Стекло дормеза опустилось.
— Алексинские грузди и осетровая икра заслуживают того же… — продолжал Баур.
— Гм!.. — отвечал Потемкин.
— А ерши, крупные, животрепещущие, так и напрашиваются в рот.
— Ой ли?
— Сверх того, ваша светлость, здесь мигом приготовят и яичницу-глазунью.
— Вели отворить карету! — крикнул Григорий Александрович, видимо, соблазненный последним блюдом русской кухни.
Светлейший вышел из дормеза, вытянулся во всю длину своего роста, окинул блуждающим взором своих полузамерзших спутников и сказал Попову и Бауру:
— Пойдем.
Они отправились к почтовому дому, где их действительно ожидали сытные яства и превосходное вино.
Когда с князя сняли шубу, он скорее упал, нежели сел в вольтеровское кресло в каком-то изнеможении, которое, вероятно, было следствием продолжительной и необыкновенно скорой езды.
Баур, улучшив минуту, доложил ему, что тульский губернатор уже две станции сопровождает их и желает представиться его светлости.
— Попроси сюда господина губернатора, — отвечал Григорий Александрович и велел своему камердинеру подать флягу с водкой.
Баур бросился за Лопухиным в другое отделение почтового дома.
— Его светлость просит ваше превосходительство к себе… Пожалуйте скорее…
Лопухин не заставил себя ждать и вошел к князю, который, сидя откинувшись на спинку кресла, отвинчивал серебряную крышку у фляги, оклеенной красным сафьяном.
Увидя вошедшего, он сделал легкое движение головой, что означало поклон, и холодно сказал:
— Напрасно вы беспокоились, я слышал, что вы проехали с нами две станции.
— Три, ваша светлость, — отвечал Андрей Иванович.
— Напрасно, повторяю вам, — возразил князь, — я, право, не мог этого знать, потому что не выходил из кареты.
Крышка между тем была отвинчена.
Светлейший налил в нее из фляги тминной водки, которую всегда употреблял, выпил, потом налил Попову, а флягу отдал Бауру, который, в свою очередь, также налил из нее, проглотил свою порцию и передал флягу камердинеру.
— Я здесь немного отдохну и позавтракаю, — продолжал Григорий Александрович, обращаясь к Лопухину, — а вы поезжайте с Богом в Тулу и потрудитесь поклониться Михаилу Никитичу, с которым я сам скоро увижусь… Вас же лично благодарю.
Князь опять сделал легкое движение головой. Андрей Иванович низко поклонился, вышел из комнаты, надел шубу, сел в сани и помчался в город.
Наступило продолжительное молчание.
Подали яичницу. Баур напомнил о ней светлейшему, полулежавшему в кресле в мрачной задумчивости.
— Яичница готова, ваша светлость! — сказал Баур.
Потемкин встрепенулся, как бы от сна и начал завтракать. Его примеру последовала и свита, и скоро яичница, а за ней и другие кушанья были истреблены по-военному.

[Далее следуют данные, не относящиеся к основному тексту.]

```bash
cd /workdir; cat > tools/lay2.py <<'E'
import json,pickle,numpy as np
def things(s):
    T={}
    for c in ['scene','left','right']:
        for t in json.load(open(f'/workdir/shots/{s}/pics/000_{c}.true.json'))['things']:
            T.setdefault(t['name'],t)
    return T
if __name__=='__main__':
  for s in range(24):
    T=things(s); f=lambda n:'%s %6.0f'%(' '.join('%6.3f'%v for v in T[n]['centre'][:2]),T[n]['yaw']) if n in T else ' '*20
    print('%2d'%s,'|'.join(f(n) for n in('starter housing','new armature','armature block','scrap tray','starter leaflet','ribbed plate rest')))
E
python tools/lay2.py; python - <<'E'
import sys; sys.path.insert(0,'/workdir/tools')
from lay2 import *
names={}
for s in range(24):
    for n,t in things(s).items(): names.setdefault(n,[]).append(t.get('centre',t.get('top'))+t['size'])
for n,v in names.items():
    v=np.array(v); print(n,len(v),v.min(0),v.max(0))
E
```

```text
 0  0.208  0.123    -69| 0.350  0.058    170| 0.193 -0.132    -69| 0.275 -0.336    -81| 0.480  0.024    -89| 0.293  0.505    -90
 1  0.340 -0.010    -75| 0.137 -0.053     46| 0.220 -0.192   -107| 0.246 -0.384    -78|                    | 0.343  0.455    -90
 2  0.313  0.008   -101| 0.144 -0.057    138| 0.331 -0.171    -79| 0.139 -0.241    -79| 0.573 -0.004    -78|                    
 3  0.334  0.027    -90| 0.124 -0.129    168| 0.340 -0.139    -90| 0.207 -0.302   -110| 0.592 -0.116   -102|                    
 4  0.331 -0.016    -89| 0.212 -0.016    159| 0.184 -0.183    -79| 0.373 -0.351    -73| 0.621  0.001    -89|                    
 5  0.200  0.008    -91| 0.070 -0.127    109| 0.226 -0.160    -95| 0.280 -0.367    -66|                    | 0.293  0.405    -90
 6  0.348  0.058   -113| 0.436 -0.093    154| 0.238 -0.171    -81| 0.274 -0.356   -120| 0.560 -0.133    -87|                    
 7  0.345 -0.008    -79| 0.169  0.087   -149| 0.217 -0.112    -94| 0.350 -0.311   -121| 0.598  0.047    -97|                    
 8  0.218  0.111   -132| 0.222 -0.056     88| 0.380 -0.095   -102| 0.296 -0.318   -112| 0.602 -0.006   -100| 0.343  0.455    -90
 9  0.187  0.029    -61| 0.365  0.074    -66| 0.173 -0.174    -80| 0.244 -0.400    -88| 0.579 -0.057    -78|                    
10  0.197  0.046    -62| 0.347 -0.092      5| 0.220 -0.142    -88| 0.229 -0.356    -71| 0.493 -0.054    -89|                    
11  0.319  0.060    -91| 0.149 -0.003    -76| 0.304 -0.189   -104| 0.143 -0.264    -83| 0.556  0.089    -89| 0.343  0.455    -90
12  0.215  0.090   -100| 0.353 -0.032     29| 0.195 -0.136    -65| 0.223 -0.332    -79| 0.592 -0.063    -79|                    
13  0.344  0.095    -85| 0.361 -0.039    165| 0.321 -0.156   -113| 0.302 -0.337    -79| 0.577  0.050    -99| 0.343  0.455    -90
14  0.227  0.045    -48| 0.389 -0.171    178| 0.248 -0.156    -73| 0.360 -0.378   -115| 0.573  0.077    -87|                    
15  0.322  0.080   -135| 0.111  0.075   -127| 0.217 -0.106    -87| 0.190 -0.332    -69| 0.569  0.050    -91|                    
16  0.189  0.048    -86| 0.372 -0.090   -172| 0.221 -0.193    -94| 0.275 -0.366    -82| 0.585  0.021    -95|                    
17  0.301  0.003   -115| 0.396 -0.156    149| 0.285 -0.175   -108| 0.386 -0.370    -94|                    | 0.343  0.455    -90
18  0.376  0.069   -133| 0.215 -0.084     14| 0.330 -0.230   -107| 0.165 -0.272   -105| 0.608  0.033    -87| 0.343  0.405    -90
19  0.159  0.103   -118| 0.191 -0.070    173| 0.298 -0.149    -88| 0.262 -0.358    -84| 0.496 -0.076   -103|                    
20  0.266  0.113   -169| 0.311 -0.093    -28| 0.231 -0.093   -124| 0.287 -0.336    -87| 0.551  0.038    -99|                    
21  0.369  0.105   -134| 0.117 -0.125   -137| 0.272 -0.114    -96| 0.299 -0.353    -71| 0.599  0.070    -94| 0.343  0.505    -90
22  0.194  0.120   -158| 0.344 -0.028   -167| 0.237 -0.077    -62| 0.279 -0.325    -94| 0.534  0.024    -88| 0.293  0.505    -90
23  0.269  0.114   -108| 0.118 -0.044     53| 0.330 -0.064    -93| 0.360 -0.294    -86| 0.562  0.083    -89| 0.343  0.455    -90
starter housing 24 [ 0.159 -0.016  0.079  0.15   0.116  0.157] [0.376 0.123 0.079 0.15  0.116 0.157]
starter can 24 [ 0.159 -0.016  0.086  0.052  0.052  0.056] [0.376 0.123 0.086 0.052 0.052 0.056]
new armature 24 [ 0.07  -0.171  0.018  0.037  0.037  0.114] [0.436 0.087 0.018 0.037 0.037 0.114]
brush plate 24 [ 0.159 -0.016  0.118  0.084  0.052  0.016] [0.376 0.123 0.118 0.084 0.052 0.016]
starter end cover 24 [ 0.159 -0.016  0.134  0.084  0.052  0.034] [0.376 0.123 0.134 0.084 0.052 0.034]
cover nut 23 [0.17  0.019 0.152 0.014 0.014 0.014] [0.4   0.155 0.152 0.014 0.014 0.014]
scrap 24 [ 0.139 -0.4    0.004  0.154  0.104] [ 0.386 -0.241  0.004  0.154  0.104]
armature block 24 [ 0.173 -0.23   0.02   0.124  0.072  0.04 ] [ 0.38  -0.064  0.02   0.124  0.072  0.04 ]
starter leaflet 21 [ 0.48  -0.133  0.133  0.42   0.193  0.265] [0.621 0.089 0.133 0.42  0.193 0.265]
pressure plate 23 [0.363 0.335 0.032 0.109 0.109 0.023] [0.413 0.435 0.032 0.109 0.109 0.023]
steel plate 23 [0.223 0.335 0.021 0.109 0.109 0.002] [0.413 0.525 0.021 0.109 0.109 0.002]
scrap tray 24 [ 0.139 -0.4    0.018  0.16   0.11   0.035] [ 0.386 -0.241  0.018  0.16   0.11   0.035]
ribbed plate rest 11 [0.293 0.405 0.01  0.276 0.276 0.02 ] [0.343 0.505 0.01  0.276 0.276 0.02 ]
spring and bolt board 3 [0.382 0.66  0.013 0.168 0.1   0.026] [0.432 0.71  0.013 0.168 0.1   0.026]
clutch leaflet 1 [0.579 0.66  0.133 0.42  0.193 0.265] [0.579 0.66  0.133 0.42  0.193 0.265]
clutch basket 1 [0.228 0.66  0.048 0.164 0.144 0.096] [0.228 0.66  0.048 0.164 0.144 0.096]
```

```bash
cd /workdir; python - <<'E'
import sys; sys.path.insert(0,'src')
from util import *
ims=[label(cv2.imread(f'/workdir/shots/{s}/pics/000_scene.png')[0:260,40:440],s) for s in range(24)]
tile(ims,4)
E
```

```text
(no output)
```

В этот день вечером вся Тула осветилась иллюминацией. Светлейший въехал в город. Наместник, губернатор, вице-губернатор, губернские и уездные предводители с дворянством, многие военные генералы, штаб-офицеры, гарнизон, все чиновники присутственных мест встретили его у дворца.
Григорий Александрович был на этот раз в хорошем расположении духа.
Он был крайне вежлив с Кречетниковым, повторил свою благодарность Лопухину, сказал несколько приветливых слов генералам, губернскому предводителю, вице-губернатору, похвалил почетный караул, ординарцев и сделал всем остальным общие поклоны, прошел вместе с наместником и губернатором во внутренние покои дворца.
На другой день, за обеденным столом, к которому было приглашено более сорока особ, Григорий Александрович, обращаясь к Кречетникову, сидевшему с ним рядом, сказал, указывая на некоторые кушанья.